しかし、僕は無意識のうちに「アート作品は踏んじゃダメだけど、マンガ雑誌ならOK」という線引きを頭の中でしていたのだ。無意識のうちに「アート作品>マンガ」と言う格差を作っていたのだ。マンガを踏みつけるまで、そのことに気づかなかったのだ。ということは、自覚していない線引きや差別というのがまだまだたくさんあるんじゃないのか。

そんなことを考えていると、さらにおかしなことに気づく。

最初、このアートの本質は中央にある4体の仏像だと思っていた。作者の方は仏師だというし、仏像が本体で周りのジャンプは演出だと思っていた。

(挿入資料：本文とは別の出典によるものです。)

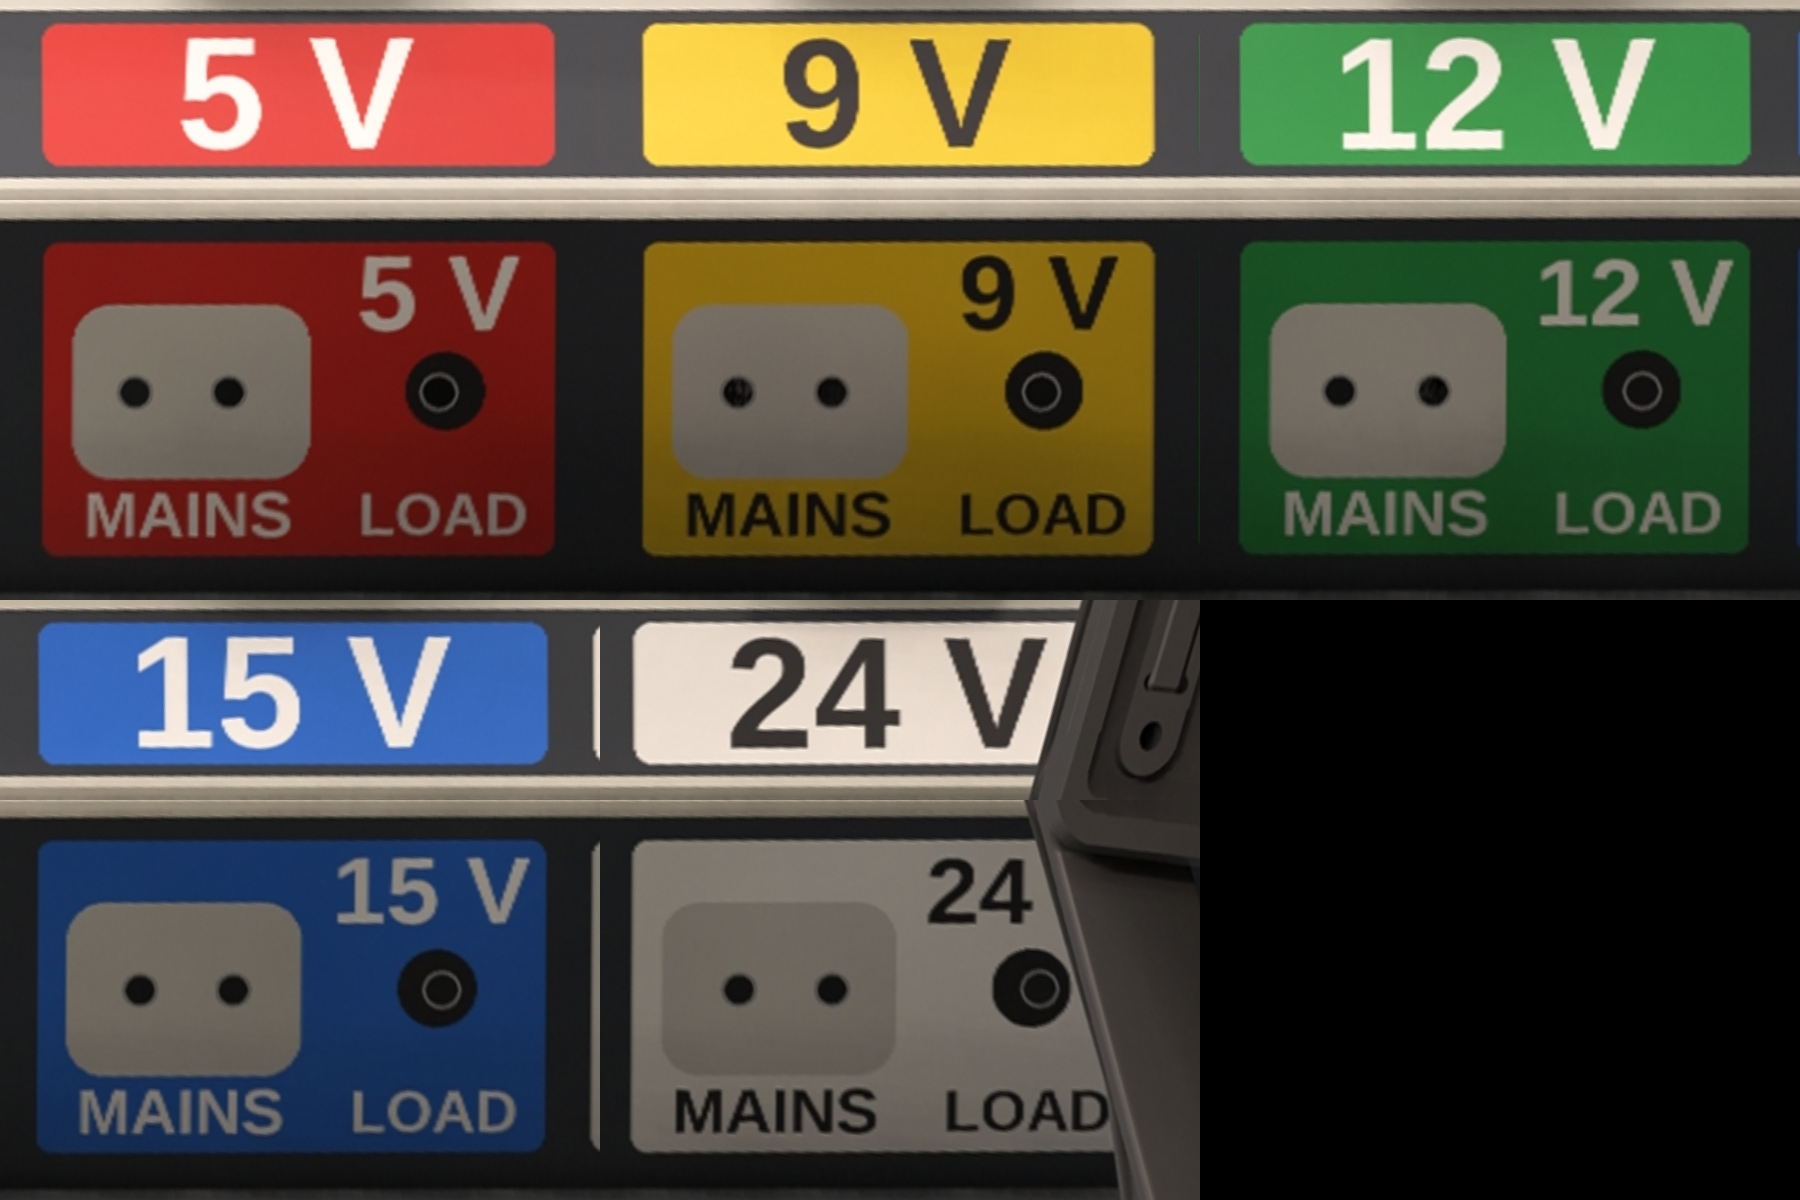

ところが、ジャンプを踏んづけながら歩いて行くと、視界が周辺のはずのジャンプの方に向けられる。仏像なんて見ない。なぜなら足元が不安定で、しっかり足元を見ていないとすっ転びかねないからだ。

やがて意識も足元のジャンプに向けられ、「アートは踏んでいいのか? 漫画は踏んでいいのか?」と考えるようになる。いつの間にか、中央にあって素晴らしき技巧で作られた仏像よりも、周辺にあってただ置かれているだけのマンガの方がアートの主体となっている。

転倒しないように、と歩いていると、いつの間にかアートの価値の方が奇妙な転倒を起こしているのだ。

この作品はきっと人によってほかにもいろんな発見があるのだろう。「踏んづけるなんてそんな……」と踏まずに帰る人もいるだろうし、平気で踏んづける人もいるはずだ。そこを訪れた人の心を映し出し、揺さぶる。なるほど、アートとしても、仏像としても、とても面白い。